The Collected Autobiographies of Maya Angelou by Maya Angelou


  I asked Mother.

  Daddy Clidell was at the club one evening, so I sat down on the side of Mother’s bed. As usual she woke completely and at once. (There is never any yawning or stretching with Vivian Baxter. She’s either awake or asleep.)

  “Mother, I’ve got to talk to you …” It was going to kill me to have to ask her, for in the asking wouldn’t it be possible that suspicion would fall on my own normality? I knew her well enough to know that if I committed almost any crime and told her the truth about it she not only wouldn’t disown me but would give me her protection.
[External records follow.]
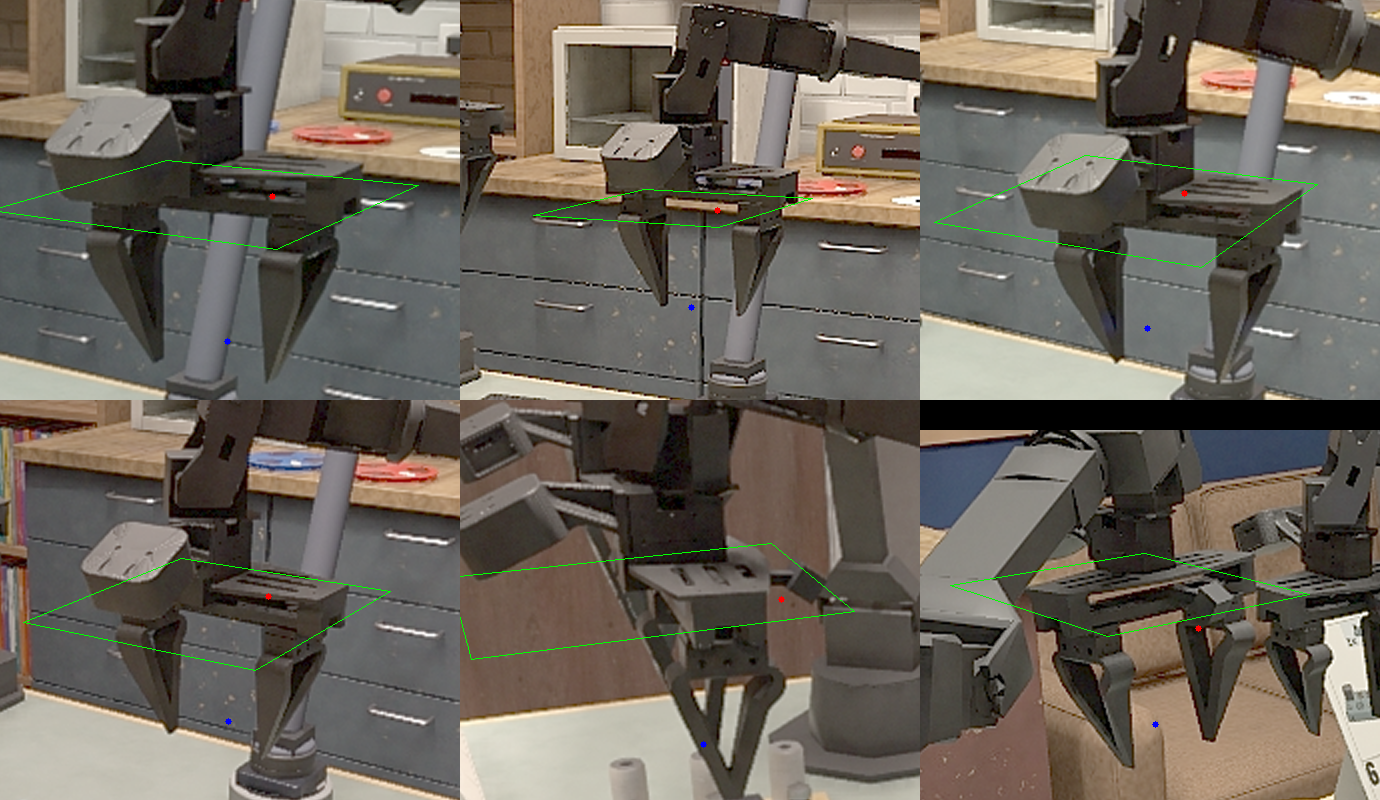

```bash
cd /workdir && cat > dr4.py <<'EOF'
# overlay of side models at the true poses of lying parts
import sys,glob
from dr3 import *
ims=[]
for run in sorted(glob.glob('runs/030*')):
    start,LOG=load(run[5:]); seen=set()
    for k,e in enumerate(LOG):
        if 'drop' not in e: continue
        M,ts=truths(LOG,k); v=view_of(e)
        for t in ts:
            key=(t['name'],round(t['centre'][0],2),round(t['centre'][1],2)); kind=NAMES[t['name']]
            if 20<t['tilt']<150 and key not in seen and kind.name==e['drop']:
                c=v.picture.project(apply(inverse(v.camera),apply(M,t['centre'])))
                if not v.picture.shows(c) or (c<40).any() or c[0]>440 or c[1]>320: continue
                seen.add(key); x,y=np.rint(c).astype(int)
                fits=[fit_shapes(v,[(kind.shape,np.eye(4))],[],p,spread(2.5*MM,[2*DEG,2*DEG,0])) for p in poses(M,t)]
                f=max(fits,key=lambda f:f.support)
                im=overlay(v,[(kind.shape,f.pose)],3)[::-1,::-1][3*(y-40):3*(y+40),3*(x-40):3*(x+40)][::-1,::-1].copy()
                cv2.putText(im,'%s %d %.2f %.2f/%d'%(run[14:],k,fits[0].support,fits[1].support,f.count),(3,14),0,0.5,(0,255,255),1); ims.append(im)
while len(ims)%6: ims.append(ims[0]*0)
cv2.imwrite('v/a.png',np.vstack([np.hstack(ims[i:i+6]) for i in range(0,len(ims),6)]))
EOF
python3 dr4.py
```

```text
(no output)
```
But just suppose I was developing into a lesbian, how would she react? And then there was Bailey to worry about too.

  “Ask me, and pass me a cigarette.” Her calmness didn’t fool me for a minute. She used to say that her secret to life was that she “hoped for the best, was prepared for the worst, so anything in between didn’t come as a surprise.” That was all well and good for most things but if her only daughter was developing into a …

  She moved over and patted the bed, “Come on, baby, get in the bed. You’ll freeze before you get your question out.”

  It was better to remain where I was for the time being.

  “Mother … my pocketbook …”

  “Ritie, do you mean your vagina? Don’t use those Southern terms. There’s nothing wrong with the word ‘vagina.’ It’s a clinical description. Now, what’s wrong with it?”

  The smoke collected under the bed lamp, then floated out to be free in the room. I was deathly sorry that I had begun to ask her anything.

  “Well?… Well? Have you got crabs?”

  Since I didn’t know what they were, that puzzled me. I thought I might have them and it wouldn’t go well for my side if I said I didn’t. On the other hand, I just might not have them, and suppose I lied and said I did?

  “I don’t know, Mother.”

  “Do you itch? Does your vagina itch?” She leaned on one elbow and jabbed out her cigarette.

  “No, Mother.”

  “Then you don’t have crabs. If you had them, you’d tell the world.”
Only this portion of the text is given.